Fotos: Tásacua Vivar

Dada las condiciones de alta inseguridad que impera en territorio nacional, aunado al de la reforma electoral, concretamente al Plan ‘B’ del Presidente de la República; hace que México navegue hacia el naufragio, sin rumbo y sin vientos favorables que lo conduzcan a forjar su propio destino, las instituciones están infiltradas y rebasadas tanto por la delincuencia organizada como por mercenarios de la política.

México perdió el rumbo de bonanza que le caracterizó en décadas pasadas. Los principios e ideales de la revolución sucumbieron ante mercenarios y corruptos de políticas equivocadas.

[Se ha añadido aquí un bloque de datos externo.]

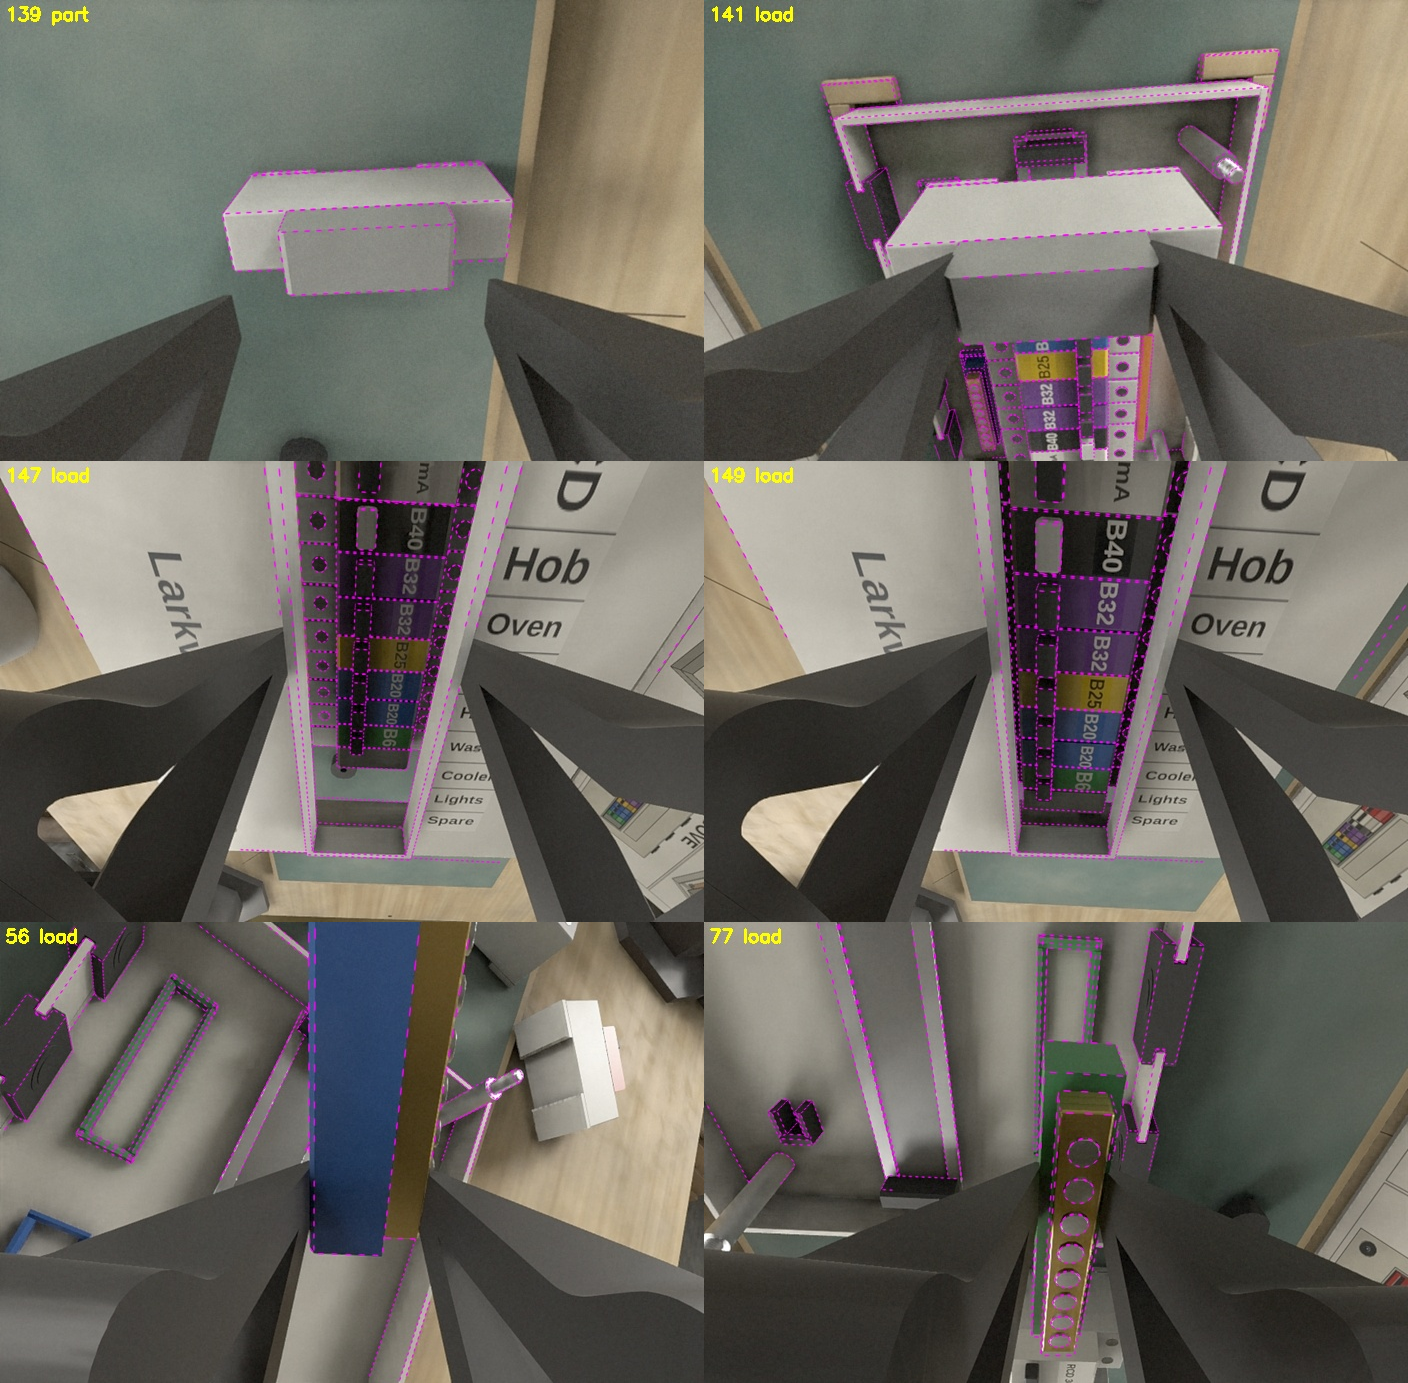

La doctrina socialista floreció entre los intelectuales burgueses, así como de clase alta y media, que trajo como consecuencia destrucción y muerte a los de abajo.

En la hora presente, la democracia mexicana está en entredicho, violada, ultrajada en el flamante Plan ‘B’ de la reforma electoral, impulsada por el Presidente de la República; aprobada por los legisladores integrantes del Congreso de la Unión; ello conlleva a que los mexicanos tanto los de arriba como los de abajo, queden en total estado de indefensión en sus derechos elementales, aunado al alto índice delincuencial registrado en los últimos días.

Desde luego, la mixteca oaxaqueña no es la excepción, con tres ejecuciones ocurridas en pleno Miércoles de Ceniza, en el municipio de Santa Cruz Tacache de Mina, durante el desarrollo del jaripeo, y antes de los ocho días de los sucesos, en este mismo municipio mixteco quedó registrado el asesinato de una fémina; y en la agencia municipal de El Molino, jurisdicción de Huajuapan de León, Oaxaca, ocurrió la ejecución de otra fémina, haciendo una suma de cinco homicidios en un lapso de ocho días que ocurren en la vasta nación mixteca.

Ante estos acontecimientos que ocurren en todo el país, los mexicanos a una sola voz demandan paz y seguridad pública; mayormente la provincia mexicana exige de los gobiernos de los tres niveles, ponerse a trabajar, velar precisamente por la paz, seguridad y desarrollo de los habitantes de la comarca; generando climas de convivencia social, procurando fuentes de trabajo, de educación, salud, alimentación

Y, por supuesto, de sana competencia no solo comercial, sino de capacidad intelectual, filosófica, política, entre los individuos como entre las naciones, conduciendo a todos a ser mejores ciudadanos, en busca de la excelencia en la potencialidad humana, con el propósito de convertirnos en una patria integral y generosa, bajo el imperio de la justicia, en la concepción del estado de derecho.

El suelo patrio está teñido de sangre humana que mercenarios delincuenciales ejecutan cotidianamente sin que institución alguna les haga frente, los conmine y los lleve a la justicia; tal pareciese que sus acciones las realizan en complicidad y complacencia, amparados bajo la sombra del poder público; igual de arriba y hasta abajo los gobernantes no se preocupan ni les interesa lo que sucede a los mexicanos, que no quisiéramos pensar son solo 20 millones de privilegiados, en una población total de más de cien millones, los que sienten y resienten el total estado de ingobernabilidad que permea en este México nuestro.

Los mexicanos demandan gobernantes demócratas y no populistas; de resultados y no de complacencia; de hechos y no incumplidos compromisos u obras inconclusas; demandan y requieren los mexicanos de gobernantes, sean verdaderos líderes que den la cara y hagan frente a la ola de inseguridad que cubre la totalidad del territorio nacional desde regidores, presidentes municipales, gobernadores y titular del Poder Ejecutivo Federal.

Los mexicanos demandan que las instituciones armadas sean garantes del derecho y la justicia y no mercenarios y asesinos de la sociedad indefensa; que los militares sean verdaderos defensores de la patria, que en verdad están dispuestos a brindar sus vidas en aras de la patria y la paz, y no enemigos del porvenir de la vida y de la patria.